Mobile presents marketers with an "always on" touchpoint with customers and prospects, giving marketers potential 24/7 access to them, the ability to monitor what they do and where they are, and so on. Now of course being an "always on" channel is both a blessing and a curse. Because the smartphone is used all day long for a variety of reasons, users are understandably hypersensitive with regard to uninvited or unwanted intrusions.

Big Data—"Yeah, yeah. Enough about Big Data, already," you're probably saying. At this point, I think it's safe to say we're all familiar with this über-meme on a high level. What it means for marketers, however, is another story. Try asking most marketers what benefit Big Data will have for their organizations and their heads will probably start to spin. The trouble with explaining the benefits of Big Data is that Big Data is the activity of analyzing and deriving insight from the mountains of unstructured data that are accumulating within and across today's enterprise firm, on servers and in stacks, on PCs, in spreadsheets, on the Web and in the Cloud. Fact is, Big Data can tell us anything, or nothing—you just won't know until you gotten down into the weeds and done the dirty work.

 In a great recent post by Sandro Catanzaro titled "Taming the Wild West: 7 Trends Uncovered With Big Data," the author identifies seven super-practical and highly impactful insights firms have gleaned with Big Data. Among the discoveries that Catanzaro highlights are a retailer who realizes that consumers browse higher-end lines before purchasing one tier down. Another was a discovery by a credit card company that consumers in urban areas viewing an ad for a new credit card on Tuesday are more likely to sign up on Sunday night. Catanzaro gives us seven real-world examples uncovered using the latest tools. These are just seven examples—the potential list is truly endless.

Beyond a sum of its parts, SoMoBiDa refers to the confluence of these three great forces and the immense power this combination unleashes for marketers. Standing alone, any one of these trends signals a momentous shift in the way we do business. When they're combined together they can become truly transformative.

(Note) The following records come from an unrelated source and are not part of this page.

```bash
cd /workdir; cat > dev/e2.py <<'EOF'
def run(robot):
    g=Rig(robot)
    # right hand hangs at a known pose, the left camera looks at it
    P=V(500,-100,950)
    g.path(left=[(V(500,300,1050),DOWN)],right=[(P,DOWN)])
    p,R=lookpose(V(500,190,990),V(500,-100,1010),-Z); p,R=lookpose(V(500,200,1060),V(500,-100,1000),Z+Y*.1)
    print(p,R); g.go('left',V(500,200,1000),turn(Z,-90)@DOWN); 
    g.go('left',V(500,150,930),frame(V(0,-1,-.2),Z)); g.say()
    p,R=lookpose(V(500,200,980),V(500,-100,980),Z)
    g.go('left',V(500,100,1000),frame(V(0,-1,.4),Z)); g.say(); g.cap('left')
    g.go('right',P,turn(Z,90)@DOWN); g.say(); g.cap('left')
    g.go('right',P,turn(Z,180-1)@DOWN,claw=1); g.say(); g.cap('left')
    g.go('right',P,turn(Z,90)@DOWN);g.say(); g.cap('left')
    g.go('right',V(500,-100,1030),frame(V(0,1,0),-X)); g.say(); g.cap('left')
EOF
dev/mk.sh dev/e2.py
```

Let's look at an example in which a potential customer walks into a retail location and looks at some merchandise. While doing so, let's say he or she scans a QR Code above the device and learns more about the product using an in-store app. Because it is the first week of the month, using Big Data the marketer knows that this is when most big-ticket purchases are made, right after payday for most consumers. As a result, a special time-sensitive offer pops up in the in-store app asking the user to share the offer with his/her network. The customer then tweets about the product.

Using a Social CRM tool, the firm is able match the social engagement to the CRM database, which has been beefed with Big Data custom attribution modeling leveraging past purchase info combined demographic and psychographic data to identify this Twitter user as a repeat customer with a high lifetime value, who usually buys online from someone a couple days after an in-store visit. Using location services, the firm is able to discern at which location the customer is shopping. To help close the deal, the in-store sales staff is immediately sent over to assist the prospect, armed with complete customer order history and personal information on a tablet. Pretty awesome, huh?

Now of course this is just one example for one type of business. Nor am I claiming to have all the answers now—it's way too early in the game and no one does yet. But just think for a moment of the power that marketers will have in their hands if they do SoMoBiDa right and incorporate it into their business model? If you project several years in the future, companies that get it right will be the ones that succeed. Those that don't … well, they probably won't be around.

Okay, looks like over my word count limit again and I'm out of space for this post. Got any observations or SoMoBiDa ideas for your company or products? If so, I'd love to hear about them in your comments.